Their problems began in the late 90s. Wal-Mart started stepping in their territory and they didn't respond very well. Let's be honest...if you are a toy company and Wal-Mart says they will carry your items, most people would be thrilled just from having more exposure in general.

They eventually moved their online sales to Amazon in the late 90s after they had a huge issue with being able to deliver on time (which ended up in a whole other problem for TRU and Amazon with TRU eventually leaving Amazon all together).

Their online abilities were really good not that long ago but then things started sliding and here we are.

The truth is things have changed a lot when it comes to kids and toys. Electronics now dominate for a lot of kids' requests for holidays. I am 44 and the toy world is very different now than back then (I even had toys in color and not black and while LOL). I have four kids and the majority of items they want either TRU doesn't carry or if they do carry it, I can get it at a better price in many other locations (online and B&M).

I don't think of TRU for electronics.
I don't think of TRU for board games.
I don't think of TRU for sporting equipment or bikes.
I don't think of TRU for baby items.
I don't even think of TRU for toys anymore as a first option sadly.

I know I am not alone in this. If I want a toy for the kids or for a birthday gift or whatever, I usually go somewhere like Target or Wal-Mart. Why? Most likely I am getting the same price as I would at TRU, I don't have to go out of my way to get it plus I can pick up other things while I am there like groceries, paper goods, etc.

TRU had a niche market where they were able to stomp out the competition and keep that market to themselves for a long time. Eventually someone comes in and wants to play in that market, and when others came in this time around, TRU wasn't ready or didn't take them seriously or whatever we want to call it.

Add in that a lot more changed around them than what they could control between being bought out like they were to kids and toys not having the same relationship that they used to have. We may be watching the end of an era.




quietcorn wrote:
Yeah, it's hard to blame a retail chain for not keeping up with the times when there's no investment put into the chain's actual success. If the people at the top are determined to squeeze every dollar without care for the health of the company, then they're not going to hire people who will bring in the kind of modernization they need for long term sustainability. This seems like a major factor in terms of USA companies staying competitive.
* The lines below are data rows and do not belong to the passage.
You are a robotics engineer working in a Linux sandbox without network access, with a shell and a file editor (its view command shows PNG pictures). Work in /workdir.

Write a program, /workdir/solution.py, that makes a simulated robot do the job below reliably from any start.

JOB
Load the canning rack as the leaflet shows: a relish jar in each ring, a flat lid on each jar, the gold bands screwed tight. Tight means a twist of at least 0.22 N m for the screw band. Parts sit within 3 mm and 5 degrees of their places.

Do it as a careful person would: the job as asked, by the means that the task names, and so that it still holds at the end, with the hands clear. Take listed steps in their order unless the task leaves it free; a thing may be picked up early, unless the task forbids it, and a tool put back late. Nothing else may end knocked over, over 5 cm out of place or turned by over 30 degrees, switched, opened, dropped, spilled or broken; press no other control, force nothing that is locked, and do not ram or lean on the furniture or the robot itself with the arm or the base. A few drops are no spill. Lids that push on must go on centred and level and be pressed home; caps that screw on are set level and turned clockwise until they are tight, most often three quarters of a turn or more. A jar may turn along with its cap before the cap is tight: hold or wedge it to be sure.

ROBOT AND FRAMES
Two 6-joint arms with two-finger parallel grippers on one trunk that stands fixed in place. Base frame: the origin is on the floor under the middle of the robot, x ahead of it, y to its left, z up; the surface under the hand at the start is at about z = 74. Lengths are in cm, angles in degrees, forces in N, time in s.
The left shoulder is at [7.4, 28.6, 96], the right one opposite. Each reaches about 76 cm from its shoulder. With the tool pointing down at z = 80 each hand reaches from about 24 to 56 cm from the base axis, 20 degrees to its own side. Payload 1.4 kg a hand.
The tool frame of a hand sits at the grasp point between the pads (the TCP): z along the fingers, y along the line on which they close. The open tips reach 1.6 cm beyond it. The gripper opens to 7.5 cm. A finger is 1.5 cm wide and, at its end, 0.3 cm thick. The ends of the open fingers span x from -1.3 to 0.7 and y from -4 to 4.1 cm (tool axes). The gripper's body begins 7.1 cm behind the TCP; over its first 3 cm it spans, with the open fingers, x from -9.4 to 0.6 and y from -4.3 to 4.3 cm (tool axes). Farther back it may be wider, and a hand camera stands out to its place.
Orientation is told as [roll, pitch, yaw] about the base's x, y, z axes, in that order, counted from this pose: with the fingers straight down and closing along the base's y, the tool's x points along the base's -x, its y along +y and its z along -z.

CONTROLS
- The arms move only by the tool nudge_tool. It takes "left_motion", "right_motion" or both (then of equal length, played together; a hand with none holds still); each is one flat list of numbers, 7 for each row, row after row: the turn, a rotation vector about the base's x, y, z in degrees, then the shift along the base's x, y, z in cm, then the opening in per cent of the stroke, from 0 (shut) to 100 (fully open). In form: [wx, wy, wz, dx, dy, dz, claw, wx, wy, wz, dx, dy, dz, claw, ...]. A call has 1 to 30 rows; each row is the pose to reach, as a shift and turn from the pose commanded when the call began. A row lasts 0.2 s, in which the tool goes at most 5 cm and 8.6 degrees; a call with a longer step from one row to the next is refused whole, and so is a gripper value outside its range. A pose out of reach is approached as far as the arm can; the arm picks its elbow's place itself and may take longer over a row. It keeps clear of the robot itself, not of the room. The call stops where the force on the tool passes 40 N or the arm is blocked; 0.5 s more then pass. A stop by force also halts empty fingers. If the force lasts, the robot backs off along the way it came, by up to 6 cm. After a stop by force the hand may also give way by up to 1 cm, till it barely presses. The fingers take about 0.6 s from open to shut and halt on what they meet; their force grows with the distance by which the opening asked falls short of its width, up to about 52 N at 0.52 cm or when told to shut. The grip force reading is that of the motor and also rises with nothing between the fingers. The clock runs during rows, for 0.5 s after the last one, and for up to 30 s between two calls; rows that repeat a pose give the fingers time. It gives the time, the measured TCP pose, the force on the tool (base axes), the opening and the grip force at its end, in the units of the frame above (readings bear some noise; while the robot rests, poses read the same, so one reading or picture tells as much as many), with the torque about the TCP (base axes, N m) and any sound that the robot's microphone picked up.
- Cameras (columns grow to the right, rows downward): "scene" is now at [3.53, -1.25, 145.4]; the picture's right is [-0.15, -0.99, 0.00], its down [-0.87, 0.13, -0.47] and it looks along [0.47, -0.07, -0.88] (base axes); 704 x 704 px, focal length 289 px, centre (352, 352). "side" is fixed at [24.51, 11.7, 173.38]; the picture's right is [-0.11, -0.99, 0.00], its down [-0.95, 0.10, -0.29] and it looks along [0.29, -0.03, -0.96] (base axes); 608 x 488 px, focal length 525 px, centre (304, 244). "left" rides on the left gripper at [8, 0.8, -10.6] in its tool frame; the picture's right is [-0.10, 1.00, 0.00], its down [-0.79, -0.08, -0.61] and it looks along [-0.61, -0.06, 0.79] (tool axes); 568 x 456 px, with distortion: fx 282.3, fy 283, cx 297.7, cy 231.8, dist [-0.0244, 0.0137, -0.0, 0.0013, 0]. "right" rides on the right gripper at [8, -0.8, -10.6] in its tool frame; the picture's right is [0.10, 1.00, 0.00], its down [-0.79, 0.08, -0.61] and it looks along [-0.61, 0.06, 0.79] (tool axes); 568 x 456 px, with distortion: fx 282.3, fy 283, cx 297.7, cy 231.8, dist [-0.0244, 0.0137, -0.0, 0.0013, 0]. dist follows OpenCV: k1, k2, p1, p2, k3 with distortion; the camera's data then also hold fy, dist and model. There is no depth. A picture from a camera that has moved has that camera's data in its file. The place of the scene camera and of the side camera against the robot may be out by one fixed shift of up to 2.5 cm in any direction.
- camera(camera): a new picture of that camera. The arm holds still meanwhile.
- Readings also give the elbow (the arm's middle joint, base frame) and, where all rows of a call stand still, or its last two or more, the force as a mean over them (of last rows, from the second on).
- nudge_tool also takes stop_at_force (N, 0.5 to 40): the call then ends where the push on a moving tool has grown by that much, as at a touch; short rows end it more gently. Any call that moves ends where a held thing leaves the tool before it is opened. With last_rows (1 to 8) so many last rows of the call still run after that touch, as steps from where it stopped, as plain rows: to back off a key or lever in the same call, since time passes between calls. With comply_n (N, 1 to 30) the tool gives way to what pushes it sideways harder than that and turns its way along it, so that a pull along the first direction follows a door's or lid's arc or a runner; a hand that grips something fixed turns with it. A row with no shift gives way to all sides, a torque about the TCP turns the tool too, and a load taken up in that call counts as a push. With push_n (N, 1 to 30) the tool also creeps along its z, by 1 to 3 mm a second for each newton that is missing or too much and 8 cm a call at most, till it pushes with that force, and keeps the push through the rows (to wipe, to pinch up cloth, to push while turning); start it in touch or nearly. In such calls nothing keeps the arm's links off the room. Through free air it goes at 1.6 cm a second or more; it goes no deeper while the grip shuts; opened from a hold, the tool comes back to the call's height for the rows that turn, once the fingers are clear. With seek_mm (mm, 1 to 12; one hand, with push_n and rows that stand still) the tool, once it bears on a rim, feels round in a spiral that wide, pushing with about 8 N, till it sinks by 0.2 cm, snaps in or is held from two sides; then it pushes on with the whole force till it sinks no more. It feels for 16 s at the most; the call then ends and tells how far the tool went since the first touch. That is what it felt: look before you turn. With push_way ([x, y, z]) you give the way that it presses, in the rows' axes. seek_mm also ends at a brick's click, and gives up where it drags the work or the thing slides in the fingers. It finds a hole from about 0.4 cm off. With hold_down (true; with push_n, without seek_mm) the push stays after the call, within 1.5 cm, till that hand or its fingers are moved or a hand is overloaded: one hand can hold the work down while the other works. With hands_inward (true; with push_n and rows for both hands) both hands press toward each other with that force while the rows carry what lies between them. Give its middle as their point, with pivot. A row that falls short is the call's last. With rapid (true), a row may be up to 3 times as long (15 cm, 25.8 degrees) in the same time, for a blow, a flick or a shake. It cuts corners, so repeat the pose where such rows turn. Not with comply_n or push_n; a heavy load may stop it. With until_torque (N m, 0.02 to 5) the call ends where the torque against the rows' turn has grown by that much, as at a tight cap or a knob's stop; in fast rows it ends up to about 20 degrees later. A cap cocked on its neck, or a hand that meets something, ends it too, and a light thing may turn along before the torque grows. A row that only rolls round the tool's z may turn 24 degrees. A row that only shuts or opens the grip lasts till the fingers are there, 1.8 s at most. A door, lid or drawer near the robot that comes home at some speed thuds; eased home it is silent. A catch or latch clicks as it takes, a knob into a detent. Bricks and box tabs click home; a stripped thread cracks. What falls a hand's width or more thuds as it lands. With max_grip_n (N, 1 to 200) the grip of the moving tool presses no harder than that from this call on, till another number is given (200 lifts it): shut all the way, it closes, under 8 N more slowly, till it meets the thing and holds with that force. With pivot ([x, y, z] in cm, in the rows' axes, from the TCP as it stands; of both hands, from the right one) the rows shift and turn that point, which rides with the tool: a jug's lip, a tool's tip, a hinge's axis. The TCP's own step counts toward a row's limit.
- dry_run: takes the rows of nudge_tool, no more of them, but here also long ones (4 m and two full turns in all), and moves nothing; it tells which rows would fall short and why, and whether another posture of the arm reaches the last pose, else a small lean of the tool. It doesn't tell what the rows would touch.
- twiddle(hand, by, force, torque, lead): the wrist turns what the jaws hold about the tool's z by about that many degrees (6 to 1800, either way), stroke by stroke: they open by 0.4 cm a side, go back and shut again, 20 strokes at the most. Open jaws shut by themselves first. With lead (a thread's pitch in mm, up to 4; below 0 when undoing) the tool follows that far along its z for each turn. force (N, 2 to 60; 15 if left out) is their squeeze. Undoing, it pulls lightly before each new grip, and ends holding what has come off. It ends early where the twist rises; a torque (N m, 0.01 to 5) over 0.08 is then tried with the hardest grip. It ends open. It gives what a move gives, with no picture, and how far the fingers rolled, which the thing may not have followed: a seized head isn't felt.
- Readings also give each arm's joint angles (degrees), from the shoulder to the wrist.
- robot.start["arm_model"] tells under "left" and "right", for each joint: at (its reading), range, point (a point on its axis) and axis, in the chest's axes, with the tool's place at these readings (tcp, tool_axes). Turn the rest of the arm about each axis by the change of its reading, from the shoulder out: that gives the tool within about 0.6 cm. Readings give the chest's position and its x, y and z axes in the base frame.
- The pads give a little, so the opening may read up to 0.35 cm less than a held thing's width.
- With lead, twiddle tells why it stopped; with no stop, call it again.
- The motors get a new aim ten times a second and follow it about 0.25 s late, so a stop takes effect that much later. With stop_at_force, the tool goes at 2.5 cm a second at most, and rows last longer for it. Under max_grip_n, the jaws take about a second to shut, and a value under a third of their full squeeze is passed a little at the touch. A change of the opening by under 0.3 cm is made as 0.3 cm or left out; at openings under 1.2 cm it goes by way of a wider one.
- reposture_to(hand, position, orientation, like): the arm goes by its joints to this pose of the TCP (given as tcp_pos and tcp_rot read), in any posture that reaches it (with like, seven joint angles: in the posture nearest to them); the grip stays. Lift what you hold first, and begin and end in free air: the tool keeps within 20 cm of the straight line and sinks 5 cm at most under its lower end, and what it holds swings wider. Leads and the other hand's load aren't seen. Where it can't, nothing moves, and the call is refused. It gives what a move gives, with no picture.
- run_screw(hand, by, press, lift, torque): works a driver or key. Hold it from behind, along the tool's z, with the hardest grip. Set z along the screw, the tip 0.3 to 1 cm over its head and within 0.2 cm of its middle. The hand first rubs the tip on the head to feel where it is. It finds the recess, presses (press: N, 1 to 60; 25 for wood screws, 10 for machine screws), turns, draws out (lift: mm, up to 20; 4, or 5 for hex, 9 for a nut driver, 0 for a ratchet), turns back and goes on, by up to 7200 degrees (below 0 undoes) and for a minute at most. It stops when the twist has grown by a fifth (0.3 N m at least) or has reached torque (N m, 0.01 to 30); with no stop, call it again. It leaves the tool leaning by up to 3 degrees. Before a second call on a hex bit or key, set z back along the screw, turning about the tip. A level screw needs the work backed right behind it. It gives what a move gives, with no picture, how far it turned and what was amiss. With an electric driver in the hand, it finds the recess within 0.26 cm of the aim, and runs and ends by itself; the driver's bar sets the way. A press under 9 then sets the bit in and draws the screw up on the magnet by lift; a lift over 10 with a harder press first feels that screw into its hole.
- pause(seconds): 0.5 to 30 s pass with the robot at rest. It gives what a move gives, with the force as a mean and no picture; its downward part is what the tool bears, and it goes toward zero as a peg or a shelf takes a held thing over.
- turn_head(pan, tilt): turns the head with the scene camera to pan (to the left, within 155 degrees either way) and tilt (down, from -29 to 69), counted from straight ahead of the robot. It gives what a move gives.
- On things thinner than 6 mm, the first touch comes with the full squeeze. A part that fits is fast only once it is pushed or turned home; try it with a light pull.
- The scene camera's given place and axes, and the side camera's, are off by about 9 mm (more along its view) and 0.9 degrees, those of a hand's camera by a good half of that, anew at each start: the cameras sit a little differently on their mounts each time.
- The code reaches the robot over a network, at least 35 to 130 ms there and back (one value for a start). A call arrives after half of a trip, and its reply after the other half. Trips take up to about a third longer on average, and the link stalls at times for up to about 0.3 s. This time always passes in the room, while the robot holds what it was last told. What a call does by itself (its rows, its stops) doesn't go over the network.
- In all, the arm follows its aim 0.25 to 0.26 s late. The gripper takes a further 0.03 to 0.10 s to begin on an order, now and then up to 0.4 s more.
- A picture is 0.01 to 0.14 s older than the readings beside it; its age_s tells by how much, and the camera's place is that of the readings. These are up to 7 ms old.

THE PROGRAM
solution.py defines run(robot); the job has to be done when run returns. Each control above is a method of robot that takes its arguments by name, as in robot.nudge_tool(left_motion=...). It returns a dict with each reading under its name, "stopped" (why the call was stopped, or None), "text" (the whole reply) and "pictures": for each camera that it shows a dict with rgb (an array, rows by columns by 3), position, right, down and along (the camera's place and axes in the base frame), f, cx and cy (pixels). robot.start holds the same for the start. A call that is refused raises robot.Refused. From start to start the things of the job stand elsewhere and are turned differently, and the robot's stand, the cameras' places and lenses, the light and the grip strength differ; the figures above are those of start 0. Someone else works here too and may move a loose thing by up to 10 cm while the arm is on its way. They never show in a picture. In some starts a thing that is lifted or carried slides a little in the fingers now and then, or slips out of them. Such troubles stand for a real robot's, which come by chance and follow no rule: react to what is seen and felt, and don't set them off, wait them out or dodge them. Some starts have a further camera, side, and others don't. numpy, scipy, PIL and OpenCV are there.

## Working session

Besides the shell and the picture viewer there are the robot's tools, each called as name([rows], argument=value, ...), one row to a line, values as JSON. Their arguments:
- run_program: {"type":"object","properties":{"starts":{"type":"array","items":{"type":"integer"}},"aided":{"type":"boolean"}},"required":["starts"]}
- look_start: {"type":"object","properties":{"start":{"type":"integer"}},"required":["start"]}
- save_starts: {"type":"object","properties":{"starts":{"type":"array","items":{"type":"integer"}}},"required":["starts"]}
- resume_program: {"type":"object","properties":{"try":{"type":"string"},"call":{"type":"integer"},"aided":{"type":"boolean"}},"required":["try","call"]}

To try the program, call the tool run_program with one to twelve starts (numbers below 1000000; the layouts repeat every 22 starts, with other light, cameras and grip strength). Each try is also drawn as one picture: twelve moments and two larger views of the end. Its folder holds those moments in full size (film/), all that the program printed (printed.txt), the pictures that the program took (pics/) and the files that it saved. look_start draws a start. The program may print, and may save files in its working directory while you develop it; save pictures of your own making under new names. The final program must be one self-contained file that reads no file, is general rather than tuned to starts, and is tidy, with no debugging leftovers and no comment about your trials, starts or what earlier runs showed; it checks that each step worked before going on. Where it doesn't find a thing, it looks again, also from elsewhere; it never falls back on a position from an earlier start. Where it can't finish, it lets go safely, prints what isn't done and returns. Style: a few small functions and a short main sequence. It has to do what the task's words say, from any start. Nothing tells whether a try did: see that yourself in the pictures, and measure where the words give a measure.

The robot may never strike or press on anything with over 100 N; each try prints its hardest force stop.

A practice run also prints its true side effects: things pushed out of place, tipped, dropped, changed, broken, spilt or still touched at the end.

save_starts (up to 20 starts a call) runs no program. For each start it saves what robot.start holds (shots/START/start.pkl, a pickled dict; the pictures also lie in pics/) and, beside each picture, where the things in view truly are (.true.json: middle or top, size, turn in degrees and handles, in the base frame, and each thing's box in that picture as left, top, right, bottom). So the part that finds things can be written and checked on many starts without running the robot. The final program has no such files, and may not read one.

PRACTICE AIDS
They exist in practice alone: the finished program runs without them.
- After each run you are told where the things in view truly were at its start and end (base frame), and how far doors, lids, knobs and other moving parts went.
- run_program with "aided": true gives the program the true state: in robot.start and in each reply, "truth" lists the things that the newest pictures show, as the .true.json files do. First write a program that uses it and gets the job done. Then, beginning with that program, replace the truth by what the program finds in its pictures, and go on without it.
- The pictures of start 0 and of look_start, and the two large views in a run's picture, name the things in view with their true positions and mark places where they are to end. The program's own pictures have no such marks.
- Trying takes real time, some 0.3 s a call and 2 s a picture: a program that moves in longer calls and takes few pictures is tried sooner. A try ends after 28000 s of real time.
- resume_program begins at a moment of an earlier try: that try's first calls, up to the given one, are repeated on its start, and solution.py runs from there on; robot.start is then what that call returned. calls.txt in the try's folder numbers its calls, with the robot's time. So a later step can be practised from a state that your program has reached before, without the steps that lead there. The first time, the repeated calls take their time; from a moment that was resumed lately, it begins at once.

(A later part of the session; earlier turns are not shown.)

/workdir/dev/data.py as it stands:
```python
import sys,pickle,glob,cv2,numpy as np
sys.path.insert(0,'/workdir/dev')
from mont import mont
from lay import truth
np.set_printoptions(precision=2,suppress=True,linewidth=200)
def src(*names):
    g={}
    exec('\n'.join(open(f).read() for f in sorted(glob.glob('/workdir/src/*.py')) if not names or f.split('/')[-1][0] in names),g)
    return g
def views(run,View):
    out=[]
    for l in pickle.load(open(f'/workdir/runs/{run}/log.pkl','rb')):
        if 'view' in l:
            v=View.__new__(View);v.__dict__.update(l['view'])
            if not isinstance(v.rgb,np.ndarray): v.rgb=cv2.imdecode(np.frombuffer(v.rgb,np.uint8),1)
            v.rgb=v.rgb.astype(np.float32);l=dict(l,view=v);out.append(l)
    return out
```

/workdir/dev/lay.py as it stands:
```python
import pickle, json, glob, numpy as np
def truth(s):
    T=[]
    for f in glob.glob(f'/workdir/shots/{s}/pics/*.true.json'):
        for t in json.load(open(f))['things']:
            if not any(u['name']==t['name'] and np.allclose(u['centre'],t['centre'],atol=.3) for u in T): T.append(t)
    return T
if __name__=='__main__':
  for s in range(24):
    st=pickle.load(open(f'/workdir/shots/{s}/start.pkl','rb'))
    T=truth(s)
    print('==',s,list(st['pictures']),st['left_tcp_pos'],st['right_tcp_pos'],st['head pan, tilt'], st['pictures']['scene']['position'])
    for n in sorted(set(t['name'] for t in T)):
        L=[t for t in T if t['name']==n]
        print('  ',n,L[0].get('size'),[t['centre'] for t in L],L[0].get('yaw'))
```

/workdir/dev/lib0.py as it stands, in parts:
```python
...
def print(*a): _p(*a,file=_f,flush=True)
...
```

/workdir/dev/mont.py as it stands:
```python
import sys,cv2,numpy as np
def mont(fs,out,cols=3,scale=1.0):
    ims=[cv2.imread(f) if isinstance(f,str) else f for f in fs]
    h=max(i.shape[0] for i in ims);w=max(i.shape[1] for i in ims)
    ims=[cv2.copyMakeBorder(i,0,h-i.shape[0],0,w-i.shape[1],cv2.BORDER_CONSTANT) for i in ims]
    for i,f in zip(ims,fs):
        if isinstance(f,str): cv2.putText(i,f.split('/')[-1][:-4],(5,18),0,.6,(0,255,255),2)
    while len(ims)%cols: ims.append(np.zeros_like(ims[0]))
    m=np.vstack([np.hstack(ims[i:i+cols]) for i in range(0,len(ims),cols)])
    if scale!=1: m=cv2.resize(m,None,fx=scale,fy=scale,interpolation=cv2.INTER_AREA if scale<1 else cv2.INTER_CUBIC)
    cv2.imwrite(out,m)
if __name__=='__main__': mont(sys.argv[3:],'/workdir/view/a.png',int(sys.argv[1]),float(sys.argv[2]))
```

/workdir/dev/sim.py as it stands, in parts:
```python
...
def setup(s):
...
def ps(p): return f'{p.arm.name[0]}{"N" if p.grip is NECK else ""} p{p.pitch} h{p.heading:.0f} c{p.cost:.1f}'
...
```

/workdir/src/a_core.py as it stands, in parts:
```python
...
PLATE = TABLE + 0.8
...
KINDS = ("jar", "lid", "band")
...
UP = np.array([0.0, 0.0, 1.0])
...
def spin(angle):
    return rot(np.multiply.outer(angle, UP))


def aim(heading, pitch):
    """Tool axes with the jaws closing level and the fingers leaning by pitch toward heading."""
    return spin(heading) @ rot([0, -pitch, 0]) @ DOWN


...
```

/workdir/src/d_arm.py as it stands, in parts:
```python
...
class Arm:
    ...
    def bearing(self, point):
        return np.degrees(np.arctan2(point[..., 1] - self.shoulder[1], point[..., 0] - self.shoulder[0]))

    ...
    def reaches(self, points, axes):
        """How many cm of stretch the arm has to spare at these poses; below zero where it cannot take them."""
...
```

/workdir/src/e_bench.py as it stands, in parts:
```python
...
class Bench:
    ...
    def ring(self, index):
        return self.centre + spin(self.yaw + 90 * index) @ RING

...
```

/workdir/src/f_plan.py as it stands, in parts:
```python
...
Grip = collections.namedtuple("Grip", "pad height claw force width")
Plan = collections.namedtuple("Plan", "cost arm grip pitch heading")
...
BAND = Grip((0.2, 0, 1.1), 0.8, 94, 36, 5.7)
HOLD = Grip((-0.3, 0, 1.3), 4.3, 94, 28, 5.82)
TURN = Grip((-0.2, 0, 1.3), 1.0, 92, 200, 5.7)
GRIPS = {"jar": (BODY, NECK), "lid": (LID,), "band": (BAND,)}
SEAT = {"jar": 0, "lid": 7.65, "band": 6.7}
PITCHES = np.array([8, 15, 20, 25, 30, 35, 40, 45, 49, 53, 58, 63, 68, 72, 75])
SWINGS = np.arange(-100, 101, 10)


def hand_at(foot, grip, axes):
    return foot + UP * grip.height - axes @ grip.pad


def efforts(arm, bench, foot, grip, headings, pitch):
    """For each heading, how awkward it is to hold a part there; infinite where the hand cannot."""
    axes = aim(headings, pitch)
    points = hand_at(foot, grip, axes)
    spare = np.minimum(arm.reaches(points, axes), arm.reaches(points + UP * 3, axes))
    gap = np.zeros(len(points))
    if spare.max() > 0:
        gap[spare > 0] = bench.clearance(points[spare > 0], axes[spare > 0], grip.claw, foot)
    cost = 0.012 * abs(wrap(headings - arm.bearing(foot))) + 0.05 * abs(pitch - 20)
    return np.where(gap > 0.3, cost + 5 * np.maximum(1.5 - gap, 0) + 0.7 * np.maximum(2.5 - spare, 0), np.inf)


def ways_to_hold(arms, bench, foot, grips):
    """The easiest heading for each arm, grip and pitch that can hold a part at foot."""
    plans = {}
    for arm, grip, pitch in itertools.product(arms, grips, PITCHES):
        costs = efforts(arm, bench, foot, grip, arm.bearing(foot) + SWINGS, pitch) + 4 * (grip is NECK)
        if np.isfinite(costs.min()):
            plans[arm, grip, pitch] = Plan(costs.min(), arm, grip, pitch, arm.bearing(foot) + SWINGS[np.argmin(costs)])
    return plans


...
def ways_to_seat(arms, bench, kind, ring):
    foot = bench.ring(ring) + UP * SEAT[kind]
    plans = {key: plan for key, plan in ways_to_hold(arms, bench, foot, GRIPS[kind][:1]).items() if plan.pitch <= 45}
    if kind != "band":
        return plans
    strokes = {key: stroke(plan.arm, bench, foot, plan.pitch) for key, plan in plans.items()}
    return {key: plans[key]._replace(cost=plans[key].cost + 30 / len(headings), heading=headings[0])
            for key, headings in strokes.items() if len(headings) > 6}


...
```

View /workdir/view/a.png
The Koch brothers did the same thing for our lumber companies according to a rather lengthy thread I read on reddit in April in response to Trump's Canadian Softwood tariff. Regardless of how you feel about our lumber competitiveness with them, there was a lot of talk about how the Koch brothers bought up a large number of American lumber mills, then under-invested in them to get the maximum return, leaving them using older, more dangerous tech compared to the Canadian mills. The lower pay and more dangerous work in the US tends to also have higher turnover and lower talent workers, compared to the Canadian mills, which pay (I think) reasonably well by comparison.

If you want to deep dive, I found it an interesting read:

https://www.reddit.com/r/worldnews/comments/67d5w6/us_to_sla...

The reason I mention any of this again, is that we have this strange problem in the USA were we point fingers at businesses for failing to keep up with the times, when in reality, there's a significant and apparently frustratingly unavoidable reasons these companies don't act in their own best interests.

Are we doomed to a cycle of life where any successful business will be pillaged and left dead by these types of investment firms, creating an opening in the market for a new player who will rise to prominence, only to be consumed themselves? Are we just looking at the life cycle of a corporations in the face of investment firm cancer?